Determination of LDH
The method of King  was used for the assay of LDH using kit from BIORAD (England).
Assay of reduced GSH
Reduced GSH was assayed by the colorimetric end point method as described by Sayed  using kit from BIORAD (England).
Determination of the activity of glutathione peroxidase
The method of Paglia and Valentine  was used for the determination of the activity of glutathione peroxidase in the liver homogenate using kit from BIORAD (England). The activity was expressed as U/mg protein.
Assay of GST activity
The activity of GST was determined as described by Moron et al. by using 1-chloro −2, 4- dinitro benzene (CDNB) as an electrophilic substrate using kit from BIORAD (England). The activity was expressed as nmol/mg protein.
Assay of malondialdehyde (MDA)
Malondialdehyde (MDA) was assayed using the method described [20, 21]. The concentration of MDA was calculated and expressed as nmol . mg−1 protein.
Assay of the activity of SOD
The activity of super oxide dismutase was assayed as described  using kit from BIORAD (England). The activity was expressed as U/mg protein.
Assay of the nitric oxide concentration
The formation of NO was determined by indirect method by quantifying the tissue level of nitrite by a calorimetric method by Griess reaction  using kit from BIORAD (England).
Assay of IL-1β and TNF-α
IL-1β and TNF-α levels were assayed using an available ELISA kit from R & D (Berlin, Germany) according to the manufacturer’s instructions . Protein concentration in the liver homogenate was assayed using BCA mega kit (Pierce, Rockford, USA).

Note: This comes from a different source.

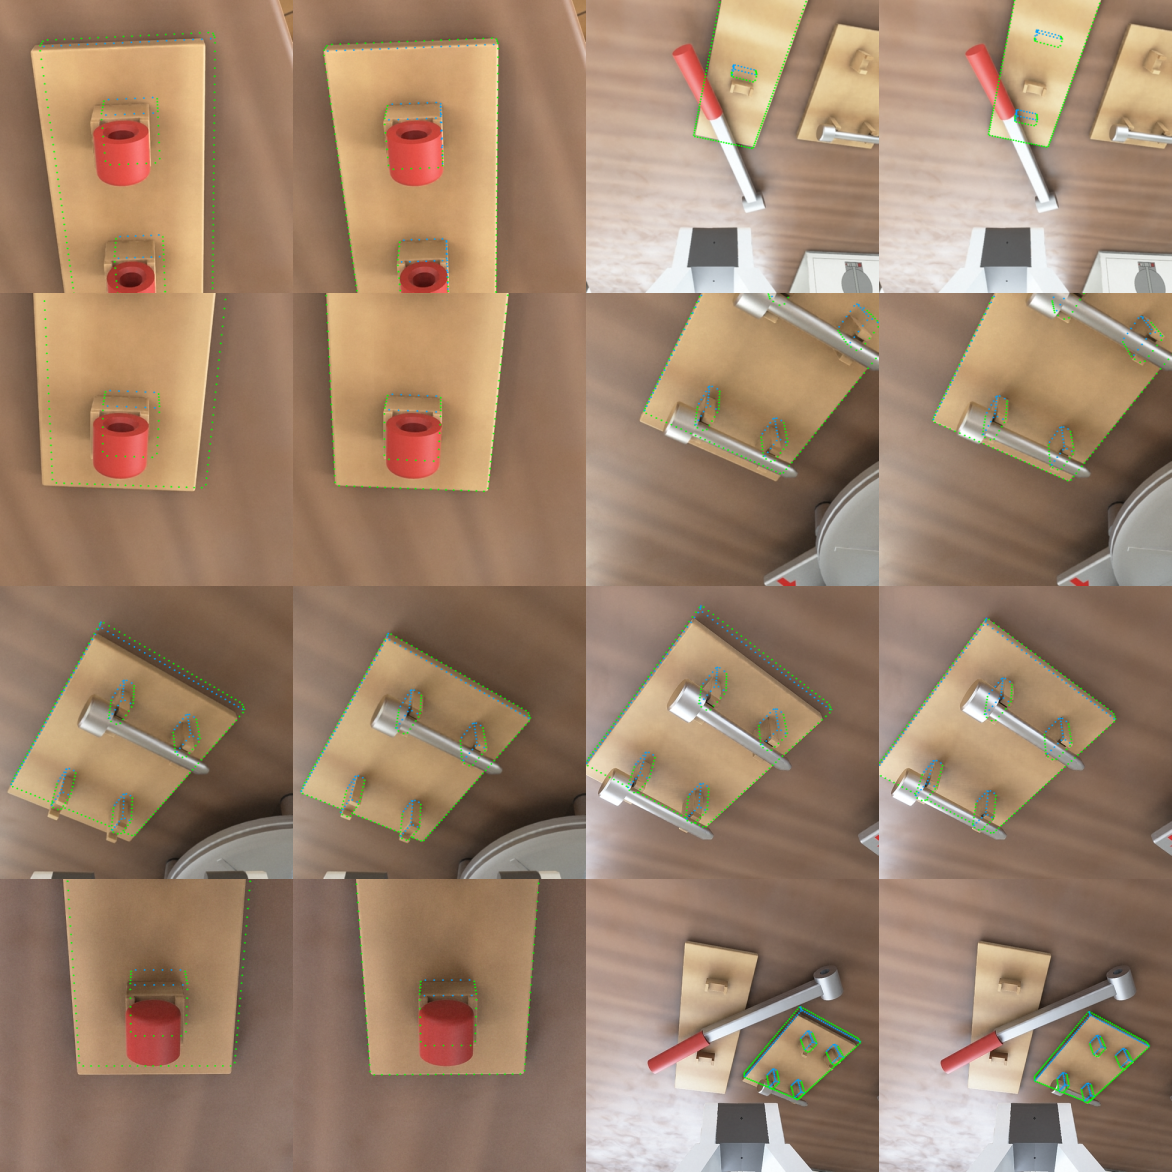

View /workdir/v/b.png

The transcripts were amplified in a single reaction containing 1 mg cDNA and 0.5 mM each of the sense and antisense primers for IL-1β ( sense 5′- AT GG CA AC TG TC CC TG AA CT C -3′; antisense 5′- GT CG TT GC TT GT CT CT CC TTG -3′ ), TNFα sense 5′- TCATGCACCACCATCAAGGA-3′ and antisense 5′- GA CA TT CG AG GC TC CA GT GA A -3′ and iNOS sense 5′-CA GC CA AG TA TT CC AA AG CA A −3′ and antisense 5′- AG TC CA GT CC CC TC AC CA A −3′; β- actin sens 5′ GT GC TA TG TT GC TC TA GA CT TC G −3′, antisens 5′ AT GC CA CA GG AT TC CA TA CC −3′ were obtained from BIOLINE Inc., (Taunton, MA, USA).
The cycle consistes of preheating step at 95°C for 5 minute followed by 35 cycles of 90°C for 1 minute, and 60°C for 30 seconds.

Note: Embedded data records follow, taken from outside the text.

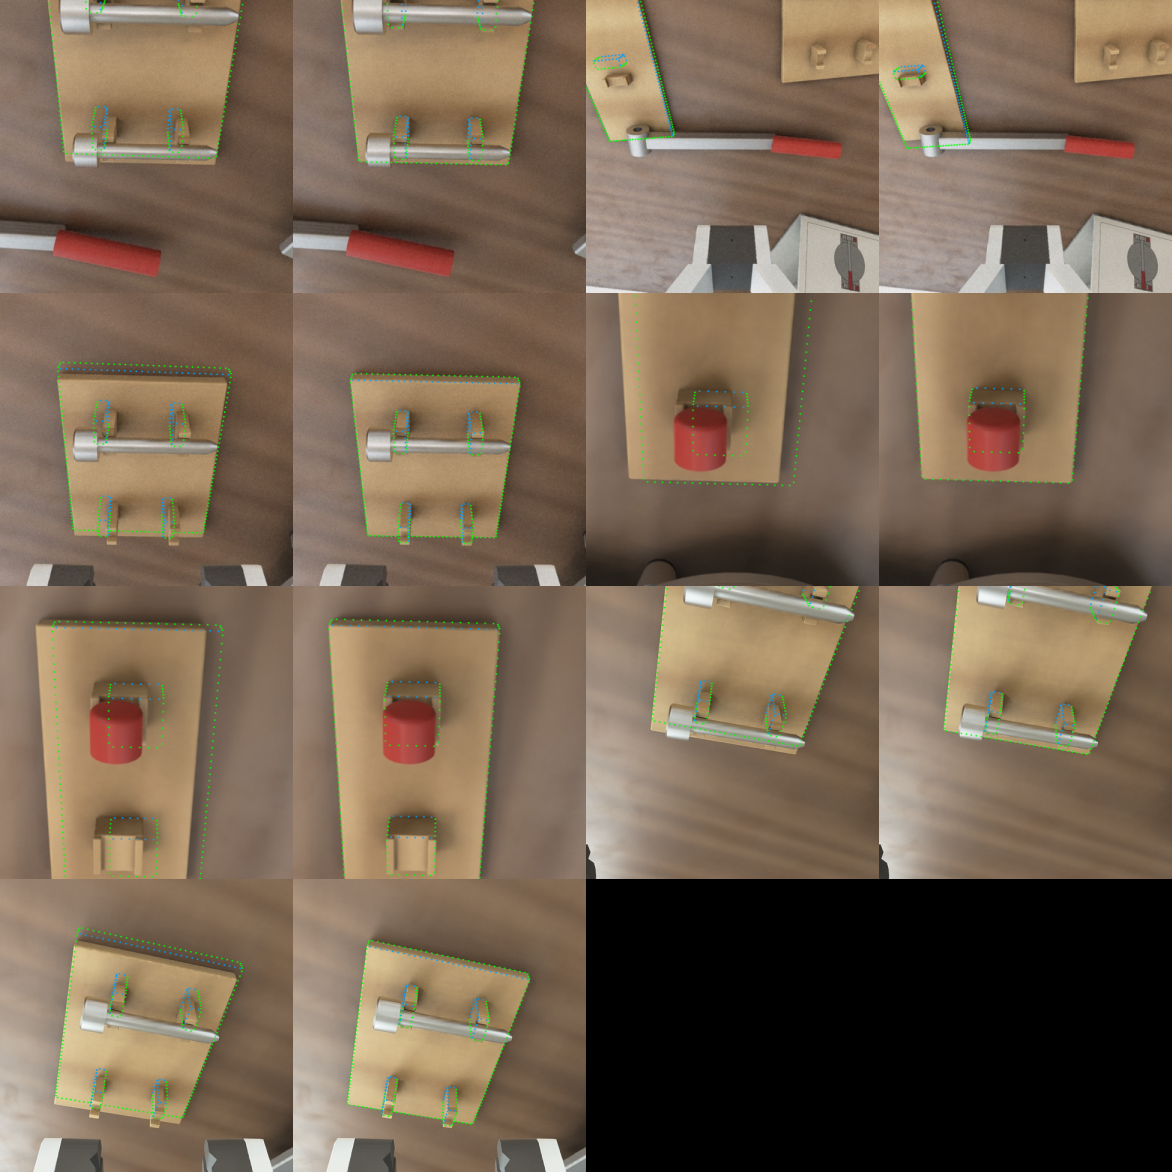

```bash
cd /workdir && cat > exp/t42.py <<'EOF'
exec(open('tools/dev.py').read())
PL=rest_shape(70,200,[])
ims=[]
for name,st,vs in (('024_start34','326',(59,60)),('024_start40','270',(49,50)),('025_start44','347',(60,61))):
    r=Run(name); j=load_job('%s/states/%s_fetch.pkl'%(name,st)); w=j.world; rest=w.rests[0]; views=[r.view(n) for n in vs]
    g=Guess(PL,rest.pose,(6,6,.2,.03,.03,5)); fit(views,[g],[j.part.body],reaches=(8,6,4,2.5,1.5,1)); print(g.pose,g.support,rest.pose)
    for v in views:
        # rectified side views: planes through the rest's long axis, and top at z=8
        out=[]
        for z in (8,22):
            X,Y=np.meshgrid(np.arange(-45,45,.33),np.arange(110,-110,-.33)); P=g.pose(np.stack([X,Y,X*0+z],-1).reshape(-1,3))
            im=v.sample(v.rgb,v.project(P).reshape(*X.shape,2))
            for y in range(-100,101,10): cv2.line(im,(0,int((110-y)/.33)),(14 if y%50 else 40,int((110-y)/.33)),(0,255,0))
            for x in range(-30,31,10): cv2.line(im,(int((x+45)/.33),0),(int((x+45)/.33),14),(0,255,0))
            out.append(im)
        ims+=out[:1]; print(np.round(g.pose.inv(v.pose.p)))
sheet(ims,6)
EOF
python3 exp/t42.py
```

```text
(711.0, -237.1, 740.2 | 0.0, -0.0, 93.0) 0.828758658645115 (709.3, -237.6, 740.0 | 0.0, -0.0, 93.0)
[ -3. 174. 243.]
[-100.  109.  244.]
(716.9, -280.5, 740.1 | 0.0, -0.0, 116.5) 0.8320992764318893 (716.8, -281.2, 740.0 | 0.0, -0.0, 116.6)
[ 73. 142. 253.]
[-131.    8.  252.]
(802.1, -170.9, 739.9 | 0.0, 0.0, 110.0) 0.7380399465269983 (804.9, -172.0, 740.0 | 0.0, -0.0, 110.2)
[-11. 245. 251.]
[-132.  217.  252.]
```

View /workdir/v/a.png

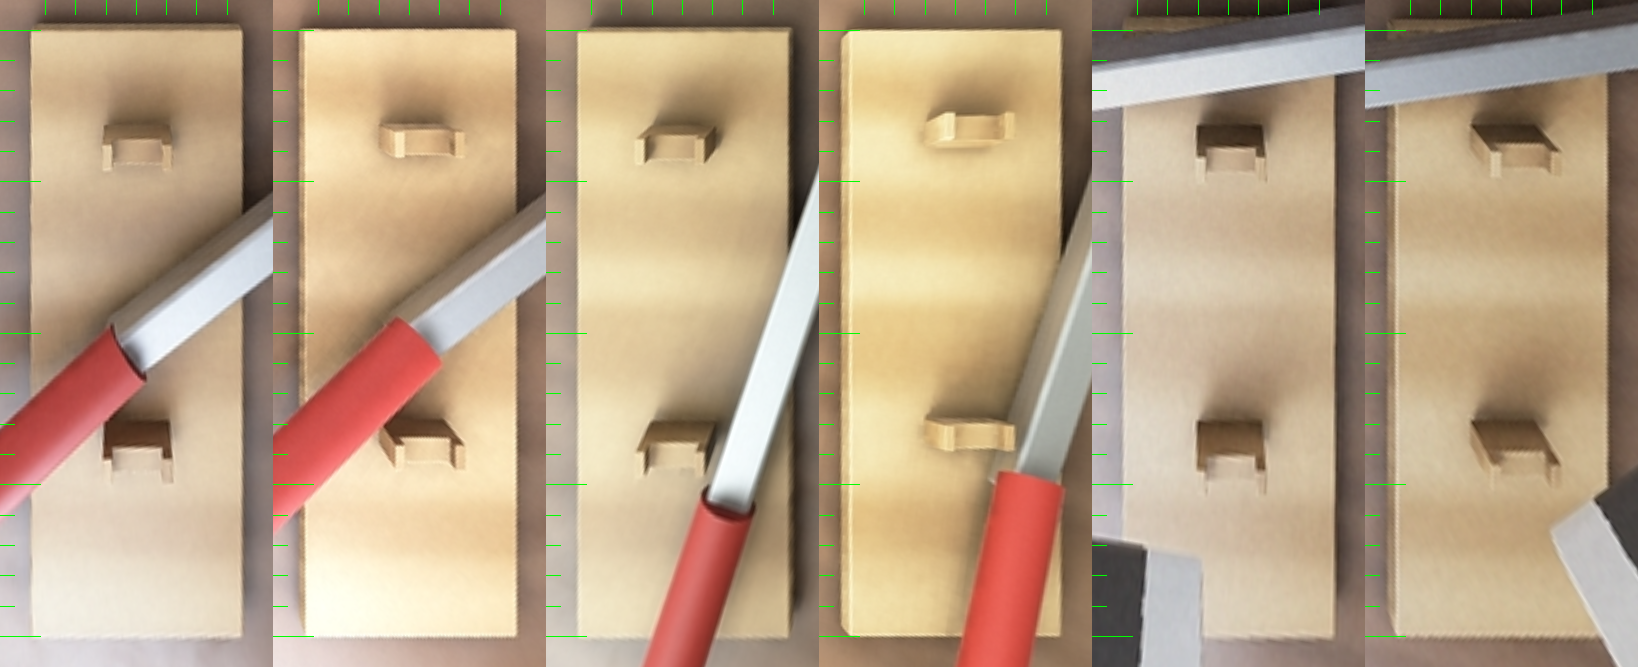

Part of the liver was dissolved in TOTEX buffer. The extract was used for determination of the binding activity using NF-κBp65 consensus sequence: 5′-AG TT GA GG GG AC TT TC CC AG GC -3′ which was obtained from BIOLINE Inc. (Taunton, MA, USA). The increase in the expression of NFkBp65 gene was determined by a Phosphor Imager using background subtraction .
Liver tissues were collected from rats, washed carefully by cold normal saline 3 times, then fixed in formalin solution 10%, processed, and embedded in a paraffin film. Sections of 5-μm thick slices of liver were prepared. The sections were stained with H & E. The method was described in Fukuzawa et al. .
The sections of tissues in phosphate-buffered saline (pH = 7.2) were incubated overnight at 4°C with the respective primary monoclonal antibody, and anti- NFkBp dilutions (1:100, 1:50). Immunohistochemical staining was performed by the streptavidin-biotin complex method. All sections were then counterstained with hematoxylin.
All values are expressed as the mean ± SD. Data were evaluated by using SPSS for windows. The one way ANOVA test was used to examine whether there are any significant differences between the treatment groups, and the value of P < 0.05 was considered significant.